We always stated that we were getting Gresham for strategic reasons to help us overhaul our whole product portfolio and technology and we are very comfortable and happy that we are doing that.
It's just to accelerate profitability that a manufacturing partner would be attractive.
Tristan Gerra - Analyst
All right, I appreciate it.
And also, how much of this trend do you see for the second half of this year is driven by new products and market share gains, versus the macro environment?
Keith Jackson - CEO
In the computing sector, where I expect the strongest growth, we do expect that market to be up this yea, Tristan, up stronger than '06, but not nearly as significantly as our growth.
So I would say that we would be gaining significant share in our expectations, as we did in 2006.
On the handset side, again, I think our market share penetration will be faster than the growth rate in the handsets.
And again, it's because of the new products and the dollar content per phone giving us more leverage over the roughly 10% unit increase that we're expecting in the cell phone industry.
Operator
Ramesh Misra, C.E. Unterberg.
Ramesh Misra - Analyst
In terms of your CapEx plans for Q1, what is the area of focus for that, front end, backend Gresham or any particular product areas?
Donald Colvin - CFO
Well, minimum Gresham doesn't require much capital expenditure.
It's just purely a few things, but in general when we're looking at capital expenditures we are favoring basically a lot of the backend because of packaging and non availability of competitive prices from subcontractors.
There's been a big tightening in our backend product chain and core prices have risen.
They have cut back-- subcontractors have cut back their investment and so that's something that's been an area of focus for us.
And then in the front end some of our Bipolar and BiCMOS technologies have received, as Keith mentioned, particularly in computing space a world of market acceptance, so we've had to invest in some of these areas to relieve bottlenecks and increase our capacity there.
So that gives a kind of rough color and we're probably thinking of something like 100, 110ish capital expenditure for the year, something in that range, which we continue to monitor making sure that we are not missing opportunities.
So we have a high hurdle rate, but we monitor that and I think it's also interesting to see that a large part of that is focused in the front end of the year so that the capacity will be in place for mid-year, so that we can reap the harvest in the second half.
Ramesh Misra - Analyst
Okay and then a question on your manufacturing services revenues.
What are some of the reasons for the sizable decline in Q1 or I guess another way to ask it is that if Q4 manufacturing services revenues were not just higher than your guidance, but quite significantly higher from that roughly $100 million annual run rate, can you talk about some of the reasons in that regard?
Thanks.
Donald Colvin - CFO
So that's a problem when you do well, you've got to live up to it all the time and we know all along that this contract was going to fall off and so we've had a few upsides, but that's already included in our numbers now.

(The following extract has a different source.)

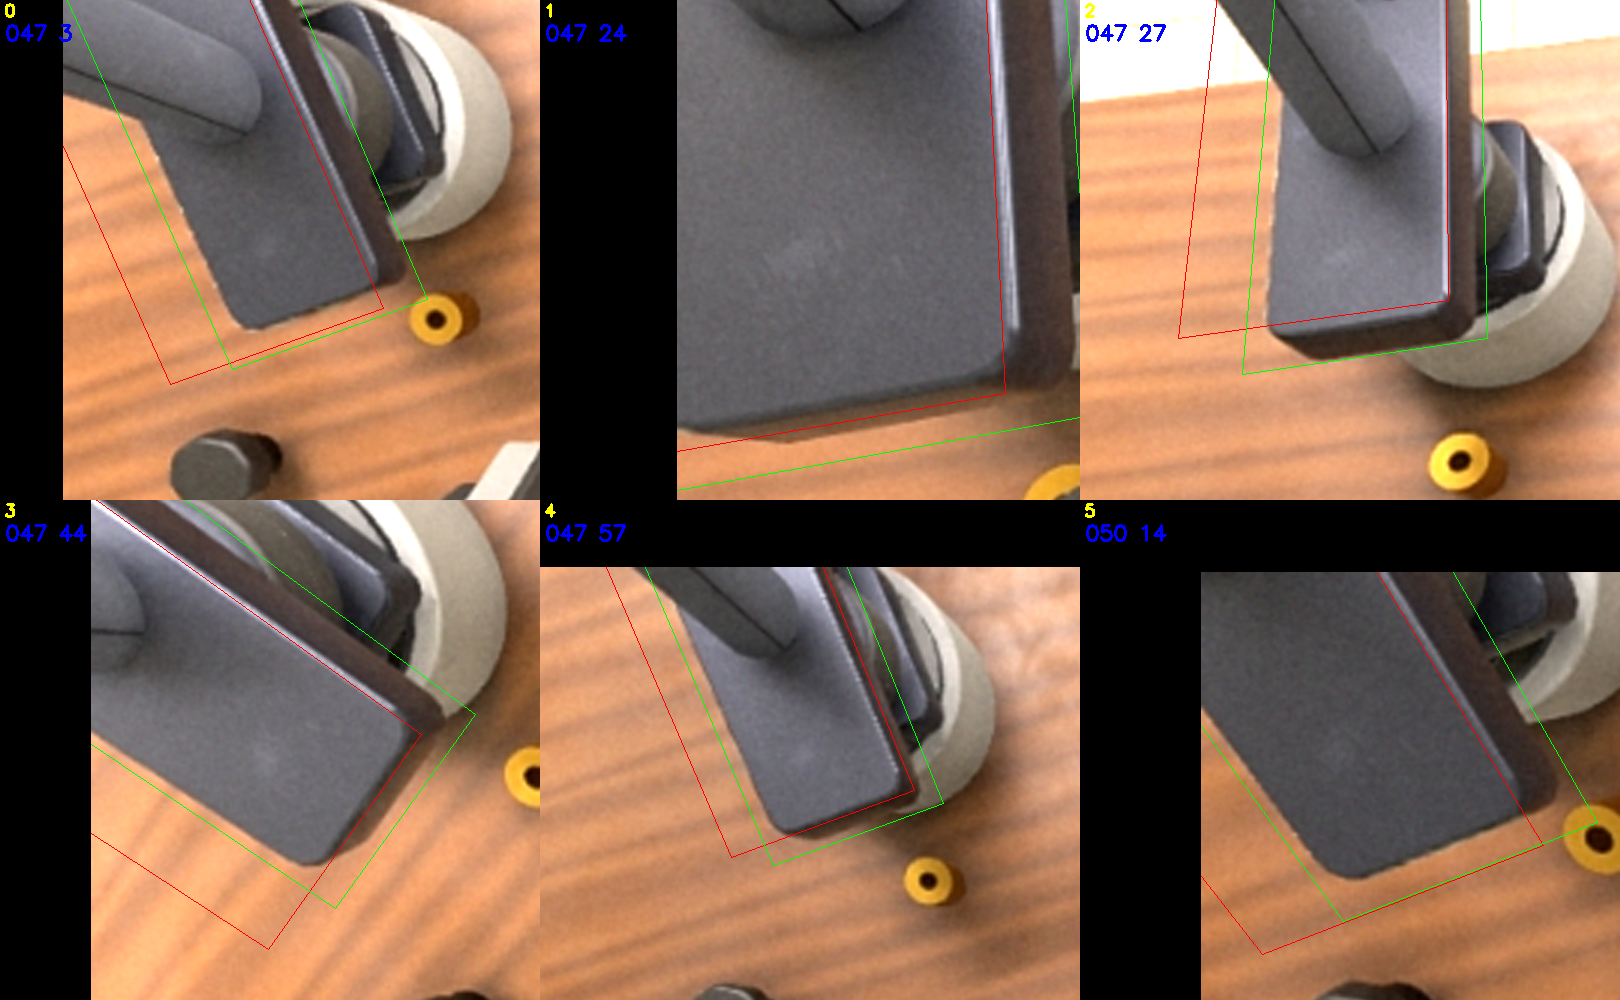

So I mean it was anticipated.
We said 100 to 110 last time.
That still stands and I mean it's just the normal fall off of the contract and, as I've mentioned in the previous answer, we will be ramping our own parts, but that takes time bringing in our technologies there and qualifying the parts and transferring activities.
So that's much more of a backend second half for these activities.
So there's a kind of lull, a calm in the first half where we are running down the existing contracts and haven't managed to replace it, activity for activity with new contracts.
What I can say, is that as far as the production is concerned we may be a bit under utilized.
As far as the engineering is concerned in developing new processes and technologies for our use we're fully utilized and so that's why we bought the place is to give us access internally to capabilities that we did not have.
And as we see in the backend a tightening of backend supply and non cost effective subcontracting, we are also seeing that changes in the front end, so having our own internal capabilities that gives us the opportunity to continue to improve our cash flow and drive our EBITDA and that was one of the main reasons we bought the facility is to ensure that our EBITDA remains healthy and strong and well in the 20s like we've published in the fourth quarter.
Ramesh Misra - Analyst
Okay, great.
Thanks, very much, guys.
Operator
Greg Berger, Wedbush Morgan Securities
Greg Berger - Analyst
You guys talked a lot about utilization rates, but did you actually say what the utilization was in the quarter?
Keith Jackson - CEO
We didn't actually say, but we can, Greg.
I think a blended number was in the low 80s-- low to mid 80s.
Greg Berger - Analyst
Low to mid 80s on utilization.
Thank you.
And can you just talk a little bit about-- just do weeks of inventory?
Keith Jackson - CEO
Sure.
It's just over 11 and so, again, it remains lower than our model and at the low end of what we normally see and certainly from a cycle-to-cycle comparison dramatically lower than it normally is at this point.
Greg Berger - Analyst
Thank you.
And then let's see here.
On the wireless side you mentioned some excess inventory.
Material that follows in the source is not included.